Hi jcns
glad you are enjoying it. He was a great pioneer in astrophysics and cosmology, with a wonderful power of explanation. His book on the internal constitution of stars is still great reading, even though it was written before nuclear physics was understood. Physicists of his epoch did not deride philosophy, they realised its role as an underpinning to physical thought and took it seriously.
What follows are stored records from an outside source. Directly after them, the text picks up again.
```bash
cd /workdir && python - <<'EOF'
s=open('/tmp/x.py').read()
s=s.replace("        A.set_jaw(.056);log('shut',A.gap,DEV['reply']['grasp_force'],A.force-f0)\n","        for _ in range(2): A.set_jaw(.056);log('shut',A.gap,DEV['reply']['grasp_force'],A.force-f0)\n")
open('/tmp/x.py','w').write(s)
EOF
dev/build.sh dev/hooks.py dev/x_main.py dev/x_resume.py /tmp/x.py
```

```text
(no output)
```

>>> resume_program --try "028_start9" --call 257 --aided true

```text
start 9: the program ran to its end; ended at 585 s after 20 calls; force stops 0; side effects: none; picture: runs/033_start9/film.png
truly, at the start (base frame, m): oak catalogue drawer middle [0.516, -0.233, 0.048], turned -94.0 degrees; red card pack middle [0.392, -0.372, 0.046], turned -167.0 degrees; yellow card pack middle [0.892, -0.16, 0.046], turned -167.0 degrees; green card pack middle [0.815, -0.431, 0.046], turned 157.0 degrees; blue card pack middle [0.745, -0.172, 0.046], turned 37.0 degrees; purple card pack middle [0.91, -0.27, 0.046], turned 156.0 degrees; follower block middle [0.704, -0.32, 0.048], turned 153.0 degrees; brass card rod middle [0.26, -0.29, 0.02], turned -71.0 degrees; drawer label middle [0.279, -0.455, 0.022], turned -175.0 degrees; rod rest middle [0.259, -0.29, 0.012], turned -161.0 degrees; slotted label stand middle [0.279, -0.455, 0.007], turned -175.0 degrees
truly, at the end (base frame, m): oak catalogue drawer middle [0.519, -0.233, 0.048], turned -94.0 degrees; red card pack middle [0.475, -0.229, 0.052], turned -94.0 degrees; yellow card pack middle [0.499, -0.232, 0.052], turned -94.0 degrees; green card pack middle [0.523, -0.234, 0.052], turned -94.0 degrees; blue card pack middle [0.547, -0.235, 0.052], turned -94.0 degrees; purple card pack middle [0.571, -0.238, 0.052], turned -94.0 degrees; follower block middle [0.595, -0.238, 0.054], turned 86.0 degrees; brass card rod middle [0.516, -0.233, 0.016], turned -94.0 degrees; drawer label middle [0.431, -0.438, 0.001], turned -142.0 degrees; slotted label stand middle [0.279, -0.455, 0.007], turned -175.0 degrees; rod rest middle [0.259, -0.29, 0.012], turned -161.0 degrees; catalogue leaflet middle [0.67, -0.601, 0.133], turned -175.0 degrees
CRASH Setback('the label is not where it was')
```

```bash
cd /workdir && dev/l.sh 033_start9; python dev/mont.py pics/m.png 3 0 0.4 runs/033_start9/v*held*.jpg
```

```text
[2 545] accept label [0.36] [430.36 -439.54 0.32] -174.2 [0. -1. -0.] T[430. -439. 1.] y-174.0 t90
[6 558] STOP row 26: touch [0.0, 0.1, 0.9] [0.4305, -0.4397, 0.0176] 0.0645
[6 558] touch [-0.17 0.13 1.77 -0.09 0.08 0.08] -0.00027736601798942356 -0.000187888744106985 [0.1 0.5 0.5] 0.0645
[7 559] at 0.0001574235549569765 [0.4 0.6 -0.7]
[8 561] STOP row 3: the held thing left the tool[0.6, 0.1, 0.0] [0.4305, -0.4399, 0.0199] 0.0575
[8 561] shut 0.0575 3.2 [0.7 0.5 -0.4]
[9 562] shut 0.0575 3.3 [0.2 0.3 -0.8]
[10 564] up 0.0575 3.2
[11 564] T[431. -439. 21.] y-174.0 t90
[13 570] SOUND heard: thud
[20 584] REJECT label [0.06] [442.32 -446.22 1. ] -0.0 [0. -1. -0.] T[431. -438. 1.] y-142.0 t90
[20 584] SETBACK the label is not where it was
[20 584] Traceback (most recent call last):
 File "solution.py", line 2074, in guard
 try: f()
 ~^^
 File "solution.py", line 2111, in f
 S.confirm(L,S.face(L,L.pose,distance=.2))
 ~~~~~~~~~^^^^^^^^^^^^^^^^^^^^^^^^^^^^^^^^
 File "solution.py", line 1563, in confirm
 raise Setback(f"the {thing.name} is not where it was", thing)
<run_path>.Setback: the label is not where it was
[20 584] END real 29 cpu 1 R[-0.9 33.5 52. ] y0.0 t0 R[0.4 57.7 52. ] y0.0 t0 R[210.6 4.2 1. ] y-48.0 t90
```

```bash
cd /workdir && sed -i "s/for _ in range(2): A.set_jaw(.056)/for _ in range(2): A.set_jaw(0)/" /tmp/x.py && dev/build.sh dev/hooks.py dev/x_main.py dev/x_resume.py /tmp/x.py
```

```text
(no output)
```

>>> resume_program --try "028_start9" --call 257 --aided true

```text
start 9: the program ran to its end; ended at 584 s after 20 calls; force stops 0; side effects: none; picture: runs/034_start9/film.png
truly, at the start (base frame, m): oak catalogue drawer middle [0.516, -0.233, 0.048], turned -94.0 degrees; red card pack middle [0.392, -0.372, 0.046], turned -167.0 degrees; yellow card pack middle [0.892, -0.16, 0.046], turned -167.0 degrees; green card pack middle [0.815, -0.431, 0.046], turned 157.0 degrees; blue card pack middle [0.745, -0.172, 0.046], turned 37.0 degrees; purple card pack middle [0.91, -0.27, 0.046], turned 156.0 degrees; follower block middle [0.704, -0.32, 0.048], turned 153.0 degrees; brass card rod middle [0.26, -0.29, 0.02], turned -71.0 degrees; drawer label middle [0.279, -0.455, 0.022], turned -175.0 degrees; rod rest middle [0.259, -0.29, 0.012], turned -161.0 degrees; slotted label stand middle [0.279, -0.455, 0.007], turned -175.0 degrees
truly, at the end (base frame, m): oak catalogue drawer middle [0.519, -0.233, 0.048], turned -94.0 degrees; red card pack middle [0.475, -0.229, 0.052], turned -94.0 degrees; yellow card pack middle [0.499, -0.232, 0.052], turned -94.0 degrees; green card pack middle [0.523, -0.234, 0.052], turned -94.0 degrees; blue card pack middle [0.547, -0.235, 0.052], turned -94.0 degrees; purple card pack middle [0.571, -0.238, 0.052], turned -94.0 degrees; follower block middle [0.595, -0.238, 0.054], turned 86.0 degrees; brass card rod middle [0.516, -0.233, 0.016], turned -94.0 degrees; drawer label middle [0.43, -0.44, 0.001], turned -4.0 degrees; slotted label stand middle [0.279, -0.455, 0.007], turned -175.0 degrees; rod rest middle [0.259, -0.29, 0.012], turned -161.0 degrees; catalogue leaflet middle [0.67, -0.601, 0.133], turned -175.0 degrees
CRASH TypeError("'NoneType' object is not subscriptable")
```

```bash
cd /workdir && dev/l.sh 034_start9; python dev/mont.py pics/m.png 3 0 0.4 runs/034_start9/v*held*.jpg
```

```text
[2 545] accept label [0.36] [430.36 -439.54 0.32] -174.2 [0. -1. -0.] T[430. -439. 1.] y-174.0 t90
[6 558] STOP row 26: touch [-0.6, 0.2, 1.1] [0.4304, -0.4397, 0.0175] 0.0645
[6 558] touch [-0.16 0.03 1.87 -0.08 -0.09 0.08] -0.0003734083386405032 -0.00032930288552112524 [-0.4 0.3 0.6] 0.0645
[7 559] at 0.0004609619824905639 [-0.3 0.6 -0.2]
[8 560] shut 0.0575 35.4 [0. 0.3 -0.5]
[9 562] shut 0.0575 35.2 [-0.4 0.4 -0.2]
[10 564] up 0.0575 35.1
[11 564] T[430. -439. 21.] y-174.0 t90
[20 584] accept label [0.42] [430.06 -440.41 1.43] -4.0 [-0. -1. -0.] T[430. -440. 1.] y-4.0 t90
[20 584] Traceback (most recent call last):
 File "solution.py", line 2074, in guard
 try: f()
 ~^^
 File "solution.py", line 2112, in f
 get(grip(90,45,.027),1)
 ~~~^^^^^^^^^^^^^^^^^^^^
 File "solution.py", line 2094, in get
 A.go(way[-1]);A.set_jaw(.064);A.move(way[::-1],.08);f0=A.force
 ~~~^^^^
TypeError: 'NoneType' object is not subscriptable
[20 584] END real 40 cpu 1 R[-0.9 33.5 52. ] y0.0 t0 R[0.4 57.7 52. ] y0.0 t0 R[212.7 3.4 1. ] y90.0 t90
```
Yes I do think there is a crisis in physics - but not all of it! One can get a very wrong impression of physics if you only read some of the over-hyped theoretical physics stuff, much of which seems in danger of losing touch with reality (for some people, models are more real than reality). But a vast amount of physics is absolutely solid, relating theory to marvellous experiments in materials science/solid state physics, nanophysics, quantum optics, biophysics, and so on - Nature Physics is full of the stuff, much of it very exciting. It is on the theoretical side,and in particular in relation to cosmology, where more and more extravagant hypotheses are being proposed with very little concern for usual constraints and/or for testability. "Phantom matter" and dark energy theories with p/rho < -1 are examples of the first; multiverses and theories of creation of the universe out of nothing are examples of the second. But physics has a great capacity for self-correction, and I think the more extravagant ideas will fade away and turn out to be ephemeral, as these ideas are tested and evaluated by the physics community in the long term, who hopefully will start to take philosophical issues seriously again. And I think the idea of top-down causation will gain traction and not fade away, even though it has so little support in the physics community at present. Ernst Mach and Dennis Sciama were early proponents of the idea, even if they did not call it such; present theories of the origin of the arrow of time are also of this kind; and it is starting to gain traction is some areas of astronomy, under the name "environmental effects". The exciting part is that it may help understand foundational quantum physics issues. Watch this space - but with a bit of patience!
By the way, you quote Kuhn - have you read any Imre Lakatos? He has a more developed view of how changes of scientific research programs take place.